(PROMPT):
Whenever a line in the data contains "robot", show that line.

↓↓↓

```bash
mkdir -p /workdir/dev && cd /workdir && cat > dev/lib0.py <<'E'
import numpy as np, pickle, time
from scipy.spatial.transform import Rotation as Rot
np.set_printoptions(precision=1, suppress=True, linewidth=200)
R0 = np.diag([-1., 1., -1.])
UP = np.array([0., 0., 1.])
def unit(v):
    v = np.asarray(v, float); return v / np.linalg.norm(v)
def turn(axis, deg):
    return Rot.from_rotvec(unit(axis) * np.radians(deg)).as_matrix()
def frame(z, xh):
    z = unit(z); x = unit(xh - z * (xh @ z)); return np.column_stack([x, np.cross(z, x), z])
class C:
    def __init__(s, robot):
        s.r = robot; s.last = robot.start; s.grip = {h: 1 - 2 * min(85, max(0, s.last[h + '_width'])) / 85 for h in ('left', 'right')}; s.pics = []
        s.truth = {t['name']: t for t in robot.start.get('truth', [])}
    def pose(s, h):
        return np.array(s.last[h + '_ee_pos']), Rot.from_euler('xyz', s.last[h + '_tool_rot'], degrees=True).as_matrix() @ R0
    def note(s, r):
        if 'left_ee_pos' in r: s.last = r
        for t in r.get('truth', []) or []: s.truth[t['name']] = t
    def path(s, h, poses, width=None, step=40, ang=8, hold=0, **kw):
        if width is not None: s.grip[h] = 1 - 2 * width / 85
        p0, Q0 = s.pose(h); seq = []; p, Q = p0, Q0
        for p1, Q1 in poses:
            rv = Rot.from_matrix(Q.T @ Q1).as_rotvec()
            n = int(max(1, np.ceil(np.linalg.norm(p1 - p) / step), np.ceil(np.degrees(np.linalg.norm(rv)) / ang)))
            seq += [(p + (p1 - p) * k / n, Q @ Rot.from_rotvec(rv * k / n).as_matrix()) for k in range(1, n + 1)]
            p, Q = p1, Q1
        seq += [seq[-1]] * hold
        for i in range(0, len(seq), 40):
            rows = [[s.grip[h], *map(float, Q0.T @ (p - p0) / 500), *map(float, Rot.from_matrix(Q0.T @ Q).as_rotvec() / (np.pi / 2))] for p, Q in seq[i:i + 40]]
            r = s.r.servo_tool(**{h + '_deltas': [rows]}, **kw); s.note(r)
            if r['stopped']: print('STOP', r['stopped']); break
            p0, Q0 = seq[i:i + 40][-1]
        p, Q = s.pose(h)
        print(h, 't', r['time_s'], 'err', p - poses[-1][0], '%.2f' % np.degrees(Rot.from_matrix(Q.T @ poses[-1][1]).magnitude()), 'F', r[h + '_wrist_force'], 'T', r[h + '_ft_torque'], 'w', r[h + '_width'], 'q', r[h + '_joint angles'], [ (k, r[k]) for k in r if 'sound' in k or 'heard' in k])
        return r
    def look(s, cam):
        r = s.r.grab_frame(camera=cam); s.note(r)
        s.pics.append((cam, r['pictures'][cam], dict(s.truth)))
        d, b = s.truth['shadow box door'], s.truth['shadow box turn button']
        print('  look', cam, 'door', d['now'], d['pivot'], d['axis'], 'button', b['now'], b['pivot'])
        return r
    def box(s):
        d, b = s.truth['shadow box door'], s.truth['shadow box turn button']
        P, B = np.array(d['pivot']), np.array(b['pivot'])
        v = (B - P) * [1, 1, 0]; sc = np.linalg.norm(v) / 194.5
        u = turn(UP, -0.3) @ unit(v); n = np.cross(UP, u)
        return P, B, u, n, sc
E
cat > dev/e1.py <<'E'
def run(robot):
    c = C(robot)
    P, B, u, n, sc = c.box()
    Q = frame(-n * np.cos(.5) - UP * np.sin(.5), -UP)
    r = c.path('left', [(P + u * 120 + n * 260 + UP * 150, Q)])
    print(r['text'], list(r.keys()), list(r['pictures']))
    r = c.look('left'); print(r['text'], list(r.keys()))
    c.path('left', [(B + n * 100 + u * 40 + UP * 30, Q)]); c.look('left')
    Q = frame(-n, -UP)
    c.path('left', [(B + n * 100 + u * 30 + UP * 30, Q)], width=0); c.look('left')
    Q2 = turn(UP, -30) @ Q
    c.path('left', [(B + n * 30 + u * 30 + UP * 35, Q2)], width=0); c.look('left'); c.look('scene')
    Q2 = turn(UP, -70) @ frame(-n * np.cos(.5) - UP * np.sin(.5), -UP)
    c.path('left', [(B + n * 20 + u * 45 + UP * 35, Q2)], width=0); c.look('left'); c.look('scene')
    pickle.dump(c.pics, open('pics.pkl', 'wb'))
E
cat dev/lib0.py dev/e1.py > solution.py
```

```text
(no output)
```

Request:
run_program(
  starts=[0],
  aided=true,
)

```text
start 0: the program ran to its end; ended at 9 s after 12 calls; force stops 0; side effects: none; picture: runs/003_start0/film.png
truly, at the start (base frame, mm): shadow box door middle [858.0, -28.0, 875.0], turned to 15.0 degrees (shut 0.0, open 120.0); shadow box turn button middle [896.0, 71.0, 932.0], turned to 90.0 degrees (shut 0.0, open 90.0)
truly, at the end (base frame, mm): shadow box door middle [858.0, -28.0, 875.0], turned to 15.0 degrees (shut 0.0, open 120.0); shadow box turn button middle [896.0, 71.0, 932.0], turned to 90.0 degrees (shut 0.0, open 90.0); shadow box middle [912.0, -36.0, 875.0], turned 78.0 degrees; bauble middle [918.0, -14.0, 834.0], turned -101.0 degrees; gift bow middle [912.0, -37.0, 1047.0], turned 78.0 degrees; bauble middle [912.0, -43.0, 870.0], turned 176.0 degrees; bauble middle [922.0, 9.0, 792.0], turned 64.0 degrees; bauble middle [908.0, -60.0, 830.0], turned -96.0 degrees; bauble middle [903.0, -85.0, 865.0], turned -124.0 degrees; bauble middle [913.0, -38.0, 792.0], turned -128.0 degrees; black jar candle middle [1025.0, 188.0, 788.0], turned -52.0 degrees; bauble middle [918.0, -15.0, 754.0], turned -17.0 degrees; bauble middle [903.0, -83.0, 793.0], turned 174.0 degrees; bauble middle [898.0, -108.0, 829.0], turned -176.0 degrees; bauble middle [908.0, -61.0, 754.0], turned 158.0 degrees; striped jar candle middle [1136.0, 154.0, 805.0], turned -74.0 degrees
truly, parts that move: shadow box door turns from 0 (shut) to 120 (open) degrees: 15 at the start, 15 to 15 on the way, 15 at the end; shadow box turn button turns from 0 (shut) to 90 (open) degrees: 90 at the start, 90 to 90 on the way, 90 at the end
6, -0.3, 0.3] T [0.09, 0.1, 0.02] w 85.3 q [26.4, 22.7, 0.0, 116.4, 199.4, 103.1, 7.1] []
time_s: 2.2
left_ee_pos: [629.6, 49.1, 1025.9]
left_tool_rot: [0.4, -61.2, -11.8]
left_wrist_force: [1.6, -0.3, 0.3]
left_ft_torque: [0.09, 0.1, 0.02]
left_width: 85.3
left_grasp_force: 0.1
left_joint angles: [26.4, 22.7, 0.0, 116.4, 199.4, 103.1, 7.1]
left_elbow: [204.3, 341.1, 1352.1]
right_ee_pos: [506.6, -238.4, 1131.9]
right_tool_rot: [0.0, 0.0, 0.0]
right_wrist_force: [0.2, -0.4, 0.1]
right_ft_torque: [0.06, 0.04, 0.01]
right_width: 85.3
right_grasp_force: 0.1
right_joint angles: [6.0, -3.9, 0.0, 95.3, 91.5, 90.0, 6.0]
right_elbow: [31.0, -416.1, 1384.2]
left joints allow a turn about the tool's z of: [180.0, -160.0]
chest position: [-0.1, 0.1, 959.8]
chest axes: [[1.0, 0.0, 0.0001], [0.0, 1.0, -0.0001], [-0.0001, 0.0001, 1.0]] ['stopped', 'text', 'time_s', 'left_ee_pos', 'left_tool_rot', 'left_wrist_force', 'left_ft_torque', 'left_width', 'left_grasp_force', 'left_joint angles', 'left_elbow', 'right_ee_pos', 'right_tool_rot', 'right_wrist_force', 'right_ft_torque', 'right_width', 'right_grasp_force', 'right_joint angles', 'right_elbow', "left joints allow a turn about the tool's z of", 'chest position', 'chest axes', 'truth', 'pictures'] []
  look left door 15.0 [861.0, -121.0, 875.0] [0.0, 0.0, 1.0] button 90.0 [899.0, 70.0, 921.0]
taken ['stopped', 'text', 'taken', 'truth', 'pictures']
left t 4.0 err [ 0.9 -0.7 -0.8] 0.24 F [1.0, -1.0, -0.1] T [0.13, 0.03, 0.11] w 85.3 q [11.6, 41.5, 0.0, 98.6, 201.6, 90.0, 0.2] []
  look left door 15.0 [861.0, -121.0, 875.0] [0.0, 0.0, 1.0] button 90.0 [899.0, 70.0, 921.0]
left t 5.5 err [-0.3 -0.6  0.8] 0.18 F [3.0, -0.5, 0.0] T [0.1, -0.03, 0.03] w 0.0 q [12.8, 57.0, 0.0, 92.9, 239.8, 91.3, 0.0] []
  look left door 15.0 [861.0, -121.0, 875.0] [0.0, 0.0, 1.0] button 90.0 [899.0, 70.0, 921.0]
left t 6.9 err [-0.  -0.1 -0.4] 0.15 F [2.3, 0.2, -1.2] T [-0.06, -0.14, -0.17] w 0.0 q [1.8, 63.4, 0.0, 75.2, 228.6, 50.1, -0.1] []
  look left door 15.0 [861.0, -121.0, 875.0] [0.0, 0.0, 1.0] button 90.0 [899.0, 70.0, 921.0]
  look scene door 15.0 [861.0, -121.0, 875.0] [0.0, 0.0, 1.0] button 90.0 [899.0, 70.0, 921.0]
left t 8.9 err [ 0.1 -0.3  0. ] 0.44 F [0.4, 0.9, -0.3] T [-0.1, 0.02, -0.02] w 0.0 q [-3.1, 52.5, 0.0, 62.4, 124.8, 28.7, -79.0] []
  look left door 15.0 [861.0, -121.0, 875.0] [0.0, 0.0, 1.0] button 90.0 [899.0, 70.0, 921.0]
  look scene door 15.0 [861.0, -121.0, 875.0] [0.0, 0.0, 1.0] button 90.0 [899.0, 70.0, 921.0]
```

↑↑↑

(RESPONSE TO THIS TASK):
    def __init__(s, robot):
        s.r = robot; s.last = robot.start; s.grip = {h: 1 - 2 * min(85, max(0, s.last[h + '_width'])) / 85 for h in ('left', 'right')}; s.pics = []
        s.truth = {t['name']: t for t in robot.start.get('truth', [])}
def run(robot):
    c = C(robot)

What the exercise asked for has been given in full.